Mr. Hyatt filed suit in a Nevada district court for damages, claiming the California authority had acted maliciously and negligently when it audited his residency status and violated his privacy, among other torts.

The Nevada Supreme Court ruled that the defendant authority was immune from the negligence claim, but allowed the case to go forward on the taxpayer’s tort claims alleging intent. The tax board has argued that California law gives it immunity from lawsuits when acting to assess or collect taxes, and the Constitution requires Nevada to give “full faith and credit” to the laws of another state.

The high court is expected to rule on the matter shortly.

Cite: U.S. Supreme Court, Docket No. 02-42

AICPA tackles Block’s `anti’ ads

* The commercials H&R Block Inc. began airing on Super Bowl Sunday continue to draw heavy criticism.

The ads promote the Kansas City, Mo.-based tax preparation giant’s “double-check challenge,” a service that reviews past tax returns for mistakes. In the commercial – as in real life – singer Willie Nelson finds himself owing millions of dollars in back taxes because of problems with prior tax returns. The commercial ends with the message, “Don’t get bad advice. Let H&R Block check your taxes for free. We’ll find what others miss.”

Since those past tax returns were presumably prepared by tax practitioners at other firms, the ads appear to have offended more than a few of H&R Block’s competitors, notably CPAs.

Although the commercial never used the term “certified public accountant,” the American Institute of Certified Public Accountants instituted a letter-writing campaign against the commercial.

To set an example, the organization’s president, Barry Melancon, wrote a letter to H&R Block chairman Mark Ernst, challenging the intent of the commercials and asking that they be discontinued. Mr. Melancon also accused H&R Block’s copywriters of “trying to capitalize on the unfortunate situation some large accounting firms are in” and, in effect, maligning the services delivered by H&R Block employees, CPAs or not.

“Some of our members have examples of returns H&R Block has prepared, which raise questions about the quality of service you are delivering to the marketplace,” Mr. Melancon writes.

The real-life version of Willie Nelson’s tax woes dates back to the mid-1980s, when the IRS audited his returns and disallowed deductions related to his investment in a risky tax shelter.

Many accountants criticize H&R Block’s ad, noting this kind of “mistake” isn’t likely to be caught by a free double-check.

In the hole again

* The Department of the Treasury recently announced that the federal government already had racked up a cumulative $98 billion deficit for fiscal year 2003, which began Oct. 1.

This marks a significant reversal from the $8.4 billion surplus lawmakers had enjoyed during the comparable period a year earlier.

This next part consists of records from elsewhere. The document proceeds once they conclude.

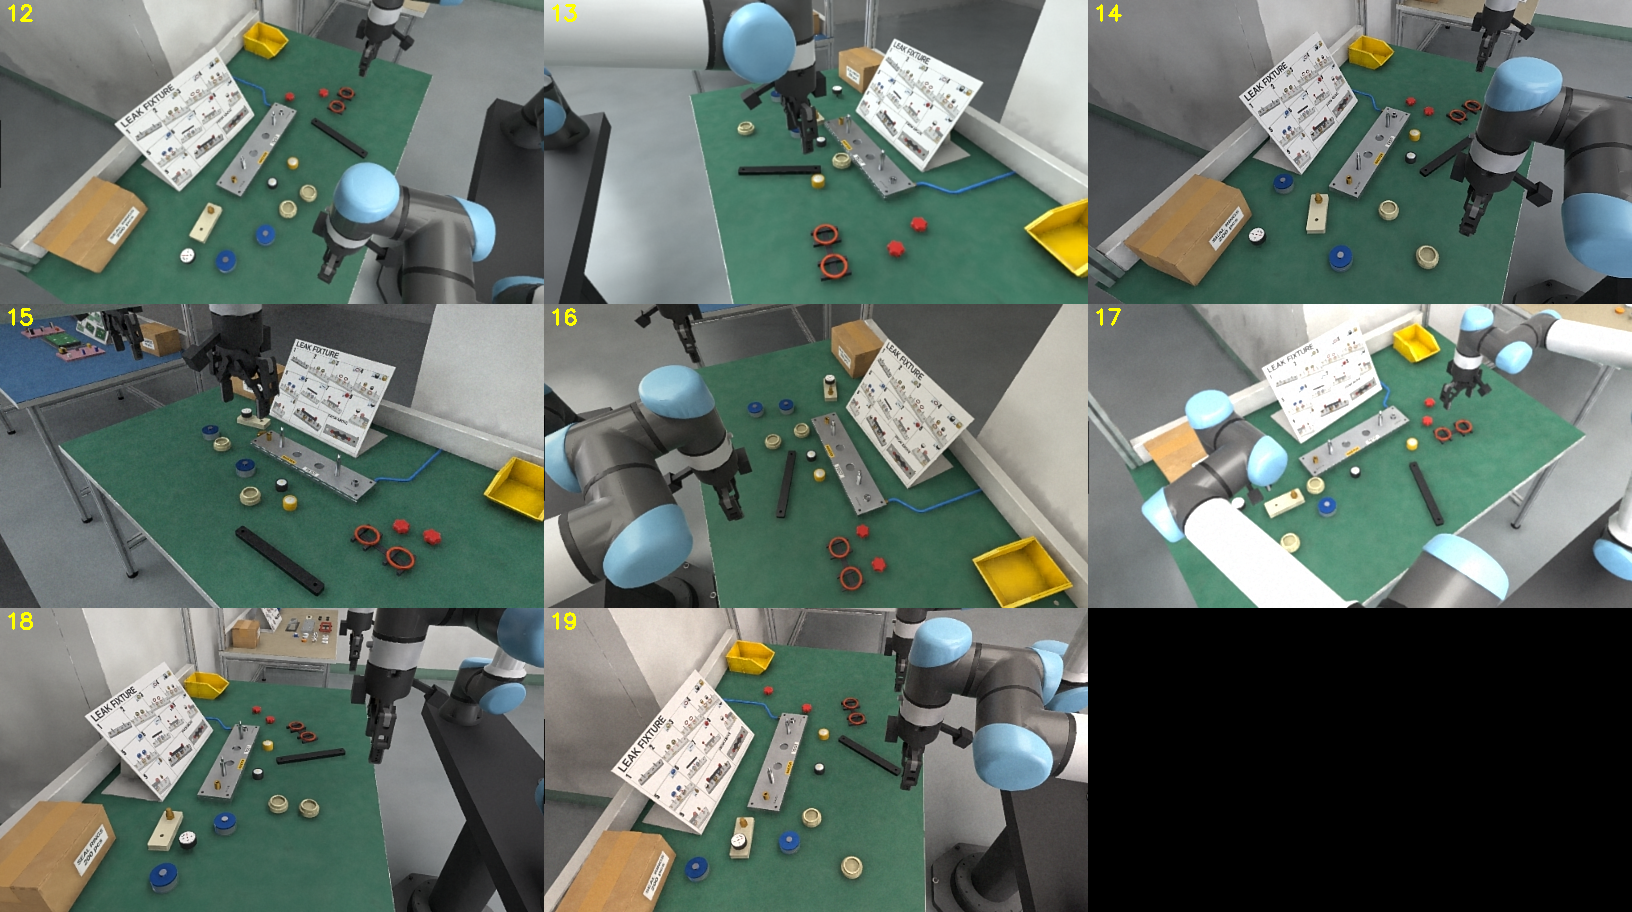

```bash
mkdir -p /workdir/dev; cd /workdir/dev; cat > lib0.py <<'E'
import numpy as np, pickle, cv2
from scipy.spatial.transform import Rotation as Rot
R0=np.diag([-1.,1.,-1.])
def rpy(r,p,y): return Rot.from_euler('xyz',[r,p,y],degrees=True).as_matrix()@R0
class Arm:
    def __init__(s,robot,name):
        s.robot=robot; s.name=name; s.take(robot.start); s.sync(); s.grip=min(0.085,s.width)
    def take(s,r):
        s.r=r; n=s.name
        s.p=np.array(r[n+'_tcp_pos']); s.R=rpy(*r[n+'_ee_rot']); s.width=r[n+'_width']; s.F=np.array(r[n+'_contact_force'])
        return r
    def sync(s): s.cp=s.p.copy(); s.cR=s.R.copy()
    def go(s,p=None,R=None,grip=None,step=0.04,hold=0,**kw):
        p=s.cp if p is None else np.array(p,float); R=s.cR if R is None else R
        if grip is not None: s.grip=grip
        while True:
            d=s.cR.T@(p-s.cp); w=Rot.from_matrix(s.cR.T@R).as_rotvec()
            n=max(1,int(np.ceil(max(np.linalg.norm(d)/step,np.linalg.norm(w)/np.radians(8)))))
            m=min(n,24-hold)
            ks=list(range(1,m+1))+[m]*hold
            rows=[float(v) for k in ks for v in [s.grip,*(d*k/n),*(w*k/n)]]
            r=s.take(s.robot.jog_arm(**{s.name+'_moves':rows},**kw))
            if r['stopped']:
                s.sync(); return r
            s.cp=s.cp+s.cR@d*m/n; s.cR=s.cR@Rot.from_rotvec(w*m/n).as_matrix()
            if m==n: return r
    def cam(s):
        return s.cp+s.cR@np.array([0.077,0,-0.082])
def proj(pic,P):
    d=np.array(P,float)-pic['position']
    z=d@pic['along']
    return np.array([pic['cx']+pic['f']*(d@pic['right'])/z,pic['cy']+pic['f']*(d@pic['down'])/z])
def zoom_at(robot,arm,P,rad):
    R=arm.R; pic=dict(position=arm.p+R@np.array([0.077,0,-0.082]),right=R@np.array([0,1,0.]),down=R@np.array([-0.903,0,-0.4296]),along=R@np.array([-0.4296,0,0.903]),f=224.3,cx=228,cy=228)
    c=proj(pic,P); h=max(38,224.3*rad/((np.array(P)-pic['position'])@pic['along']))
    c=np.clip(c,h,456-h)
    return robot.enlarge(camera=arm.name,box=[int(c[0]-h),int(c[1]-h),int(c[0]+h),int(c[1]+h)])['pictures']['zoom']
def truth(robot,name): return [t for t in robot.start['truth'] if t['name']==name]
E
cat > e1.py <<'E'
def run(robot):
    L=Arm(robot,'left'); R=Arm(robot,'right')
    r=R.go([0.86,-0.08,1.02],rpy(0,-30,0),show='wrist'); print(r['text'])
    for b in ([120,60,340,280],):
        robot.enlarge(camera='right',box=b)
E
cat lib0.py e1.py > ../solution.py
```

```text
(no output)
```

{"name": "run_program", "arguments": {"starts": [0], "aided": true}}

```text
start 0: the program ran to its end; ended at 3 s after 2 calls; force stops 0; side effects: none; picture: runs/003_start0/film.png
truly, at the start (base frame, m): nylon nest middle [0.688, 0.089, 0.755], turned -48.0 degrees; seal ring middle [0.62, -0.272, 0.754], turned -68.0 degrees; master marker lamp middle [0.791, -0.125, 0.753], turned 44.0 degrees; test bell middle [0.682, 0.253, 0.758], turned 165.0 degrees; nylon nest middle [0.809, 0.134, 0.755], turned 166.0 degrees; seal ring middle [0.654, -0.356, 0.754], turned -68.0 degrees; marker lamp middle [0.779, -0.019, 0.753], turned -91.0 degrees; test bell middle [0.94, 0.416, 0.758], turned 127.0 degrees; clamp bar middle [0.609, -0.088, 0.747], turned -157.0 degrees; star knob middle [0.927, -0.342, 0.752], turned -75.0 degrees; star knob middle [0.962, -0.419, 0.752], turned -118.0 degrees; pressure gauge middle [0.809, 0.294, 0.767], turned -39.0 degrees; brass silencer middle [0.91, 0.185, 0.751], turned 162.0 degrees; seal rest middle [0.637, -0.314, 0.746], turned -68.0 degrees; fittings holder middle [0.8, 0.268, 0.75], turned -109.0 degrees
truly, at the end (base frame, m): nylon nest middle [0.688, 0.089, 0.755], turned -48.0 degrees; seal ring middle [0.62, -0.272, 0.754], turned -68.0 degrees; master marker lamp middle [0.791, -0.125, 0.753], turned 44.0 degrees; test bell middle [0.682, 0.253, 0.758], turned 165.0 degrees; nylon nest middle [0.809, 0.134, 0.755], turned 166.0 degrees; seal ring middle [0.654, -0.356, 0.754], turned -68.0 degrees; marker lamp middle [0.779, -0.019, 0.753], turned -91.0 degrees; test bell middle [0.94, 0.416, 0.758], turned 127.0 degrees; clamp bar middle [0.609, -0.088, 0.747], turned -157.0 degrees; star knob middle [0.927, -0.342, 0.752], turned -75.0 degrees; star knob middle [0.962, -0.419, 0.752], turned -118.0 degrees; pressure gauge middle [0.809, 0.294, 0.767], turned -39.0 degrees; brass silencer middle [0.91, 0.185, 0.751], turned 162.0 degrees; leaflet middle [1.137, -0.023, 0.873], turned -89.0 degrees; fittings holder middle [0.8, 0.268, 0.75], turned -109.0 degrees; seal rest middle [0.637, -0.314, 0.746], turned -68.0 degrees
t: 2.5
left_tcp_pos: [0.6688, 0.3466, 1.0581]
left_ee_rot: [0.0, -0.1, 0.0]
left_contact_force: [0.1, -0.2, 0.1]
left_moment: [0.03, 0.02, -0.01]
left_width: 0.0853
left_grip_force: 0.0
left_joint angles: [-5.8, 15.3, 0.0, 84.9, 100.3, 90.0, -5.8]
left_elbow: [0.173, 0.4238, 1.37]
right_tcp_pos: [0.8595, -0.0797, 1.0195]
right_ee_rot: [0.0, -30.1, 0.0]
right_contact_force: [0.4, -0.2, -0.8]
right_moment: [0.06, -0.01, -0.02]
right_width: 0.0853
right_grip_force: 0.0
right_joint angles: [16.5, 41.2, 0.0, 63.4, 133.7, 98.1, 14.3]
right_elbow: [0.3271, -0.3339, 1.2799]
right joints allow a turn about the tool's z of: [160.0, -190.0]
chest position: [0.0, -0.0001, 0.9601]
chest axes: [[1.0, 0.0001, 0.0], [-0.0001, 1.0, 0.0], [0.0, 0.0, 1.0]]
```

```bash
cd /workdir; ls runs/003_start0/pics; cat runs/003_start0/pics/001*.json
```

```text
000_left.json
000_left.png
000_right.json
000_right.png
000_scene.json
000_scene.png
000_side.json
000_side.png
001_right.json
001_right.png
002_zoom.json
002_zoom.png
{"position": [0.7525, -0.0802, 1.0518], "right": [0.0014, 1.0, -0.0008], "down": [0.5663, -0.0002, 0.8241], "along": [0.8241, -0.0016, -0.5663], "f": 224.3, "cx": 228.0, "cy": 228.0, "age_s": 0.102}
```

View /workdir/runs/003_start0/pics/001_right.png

The Office of Management and Budget has already forecast record deficits of $304 billion for the current fiscal year and $307 billion for 2004 before the corner toward a balanced budget is turned.

Those projections assume, however, that congressional leaders adhere to the entire $695 billion economic growth plan President Bush maintains is critical to fiscal recovery.

Certification system for preparers urged

* The National Taxpayer Advocate has asked Congress to consider a certification system for tax preparers who aren’t CPAs, enrolled agents or attorneys. Certification would require applicants to pass a series of tests as well as obtain continuing education credits.

Penalties will follow frivolous tax appeals

* An appellate court recently held that penalties may now be imposed against so-called “tax protesters” who mount frivolous appeals of their tax cases.

Most often, the penalty is assessed against taxpayers who claim their wages aren’t income subject to taxation.

In a recent case, the 9th U.S. Circuit Court of Appeals assessed a $1,500 penalty after the taxpayer unsuccessfully appealed an underlying tax matter before the court and then brought the alleged frivolous appeal to re-litigate the prior matter.

An appeal is frivolous when the result is obvious or when the appellant’s arguments are wholly without merit, the court has held.

Cite: Floyd A.Wright, 2002-2 USTC 50,768; U.S. Court of Appeals, 9th Circuit

Gains on bonds in fund are taxable

* The 9th U.S. Circuit Court of Appeals, in an unpublished per curiam memorandum agreeing with the U.S. Tax Court, recently ruled that a taxpayer was required to report capital gains from his bond-heavy mutual fund.

The appeals court also held that the taxpayer couldn’t take a casualty or theft loss deduction from the sale of his house, which he alleged was triggered by hostility and racism on the part of police and neighbors.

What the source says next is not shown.